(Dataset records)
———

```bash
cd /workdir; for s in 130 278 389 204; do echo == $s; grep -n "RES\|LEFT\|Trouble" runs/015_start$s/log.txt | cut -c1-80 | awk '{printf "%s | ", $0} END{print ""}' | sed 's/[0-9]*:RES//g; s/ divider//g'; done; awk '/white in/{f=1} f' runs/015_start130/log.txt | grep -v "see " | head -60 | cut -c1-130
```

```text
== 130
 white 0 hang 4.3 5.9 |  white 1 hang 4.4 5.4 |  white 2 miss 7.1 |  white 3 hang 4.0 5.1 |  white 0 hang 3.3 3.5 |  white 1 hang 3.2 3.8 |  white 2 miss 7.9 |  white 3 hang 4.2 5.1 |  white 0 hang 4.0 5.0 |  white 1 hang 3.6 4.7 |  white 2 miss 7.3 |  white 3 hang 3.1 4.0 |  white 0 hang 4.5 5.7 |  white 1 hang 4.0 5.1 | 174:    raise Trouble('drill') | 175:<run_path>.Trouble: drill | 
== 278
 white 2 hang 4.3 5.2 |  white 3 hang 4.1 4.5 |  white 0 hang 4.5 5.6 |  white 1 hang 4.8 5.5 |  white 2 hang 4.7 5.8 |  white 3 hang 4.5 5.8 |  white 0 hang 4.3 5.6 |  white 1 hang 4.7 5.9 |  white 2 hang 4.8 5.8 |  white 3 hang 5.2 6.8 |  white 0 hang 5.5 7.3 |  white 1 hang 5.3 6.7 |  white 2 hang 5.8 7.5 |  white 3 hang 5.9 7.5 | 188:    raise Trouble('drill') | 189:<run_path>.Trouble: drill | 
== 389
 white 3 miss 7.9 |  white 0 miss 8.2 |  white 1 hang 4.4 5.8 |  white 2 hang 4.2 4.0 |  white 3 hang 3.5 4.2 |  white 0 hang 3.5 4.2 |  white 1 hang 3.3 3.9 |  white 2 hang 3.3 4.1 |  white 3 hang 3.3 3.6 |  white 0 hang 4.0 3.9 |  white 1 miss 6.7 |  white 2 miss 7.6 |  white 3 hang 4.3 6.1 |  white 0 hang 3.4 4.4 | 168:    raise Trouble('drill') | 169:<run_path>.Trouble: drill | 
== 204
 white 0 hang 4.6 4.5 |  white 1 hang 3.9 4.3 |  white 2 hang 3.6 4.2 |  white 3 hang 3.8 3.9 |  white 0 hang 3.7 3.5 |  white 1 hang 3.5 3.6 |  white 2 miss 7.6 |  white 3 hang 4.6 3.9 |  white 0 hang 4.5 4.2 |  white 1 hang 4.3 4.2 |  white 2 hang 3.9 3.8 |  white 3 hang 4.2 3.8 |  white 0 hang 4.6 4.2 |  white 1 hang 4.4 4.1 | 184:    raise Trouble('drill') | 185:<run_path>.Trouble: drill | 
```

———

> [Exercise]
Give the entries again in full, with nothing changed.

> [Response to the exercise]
```bash
cd /workdir; for s in 130 278 389 204; do echo == $s; grep -n "RES\|LEFT\|Trouble" runs/015_start$s/log.txt | cut -c1-80 | awk '{printf "%s | ", $0} END{print ""}' | sed 's/[0-9]*:RES//g; s/ divider//g'; done; awk '/white in/{f=1} f' runs/015_start130/log.txt | grep -v "see " | head -60 | cut -c1-130
```

```text
== 130
 white 0 hang 4.3 5.9 |  white 1 hang 4.4 5.4 |  white 2 miss 7.1 |  white 3 hang 4.0 5.1 |  white 0 hang 3.3 3.5 |  white 1 hang 3.2 3.8 |  white 2 miss 7.9 |  white 3 hang 4.2 5.1 |  white 0 hang 4.0 5.0 |  white 1 hang 3.6 4.7 |  white 2 miss 7.3 |  white 3 hang 3.1 4.0 |  white 0 hang 4.5 5.7 |  white 1 hang 4.0 5.1 | 174:    raise Trouble('drill') | 175:<run_path>.Trouble: drill | 
== 278
 white 2 hang 4.3 5.2 |  white 3 hang 4.1 4.5 |  white 0 hang 4.5 5.6 |  white 1 hang 4.8 5.5 |  white 2 hang 4.7 5.8 |  white 3 hang 4.5 5.8 |  white 0 hang 4.3 5.6 |  white 1 hang 4.7 5.9 |  white 2 hang 4.8 5.8 |  white 3 hang 5.2 6.8 |  white 0 hang 5.5 7.3 |  white 1 hang 5.3 6.7 |  white 2 hang 5.8 7.5 |  white 3 hang 5.9 7.5 | 188:    raise Trouble('drill') | 189:<run_path>.Trouble: drill | 
== 389
 white 3 miss 7.9 |  white 0 miss 8.2 |  white 1 hang 4.4 5.8 |  white 2 hang 4.2 4.0 |  white 3 hang 3.5 4.2 |  white 0 hang 3.5 4.2 |  white 1 hang 3.3 3.9 |  white 2 hang 3.3 4.1 |  white 3 hang 3.3 3.6 |  white 0 hang 4.0 3.9 |  white 1 miss 6.7 |  white 2 miss 7.6 |  white 3 hang 4.3 6.1 |  white 0 hang 3.4 4.4 | 168:    raise Trouble('drill') | 169:<run_path>.Trouble: drill | 
== 204
 white 0 hang 4.6 4.5 |  white 1 hang 3.9 4.3 |  white 2 hang 3.6 4.2 |  white 3 hang 3.8 3.9 |  white 0 hang 3.7 3.5 |  white 1 hang 3.5 3.6 |  white 2 miss 7.6 |  white 3 hang 4.6 3.9 |  white 0 hang 4.5 4.2 |  white 1 hang 4.3 4.2 |  white 2 hang 3.9 3.8 |  white 3 hang 4.2 3.8 |  white 0 hang 4.6 4.2 |  white 1 hang 4.4 4.1 | 184:    raise Trouble('drill') | 185:<run_path>.Trouble: drill | 
```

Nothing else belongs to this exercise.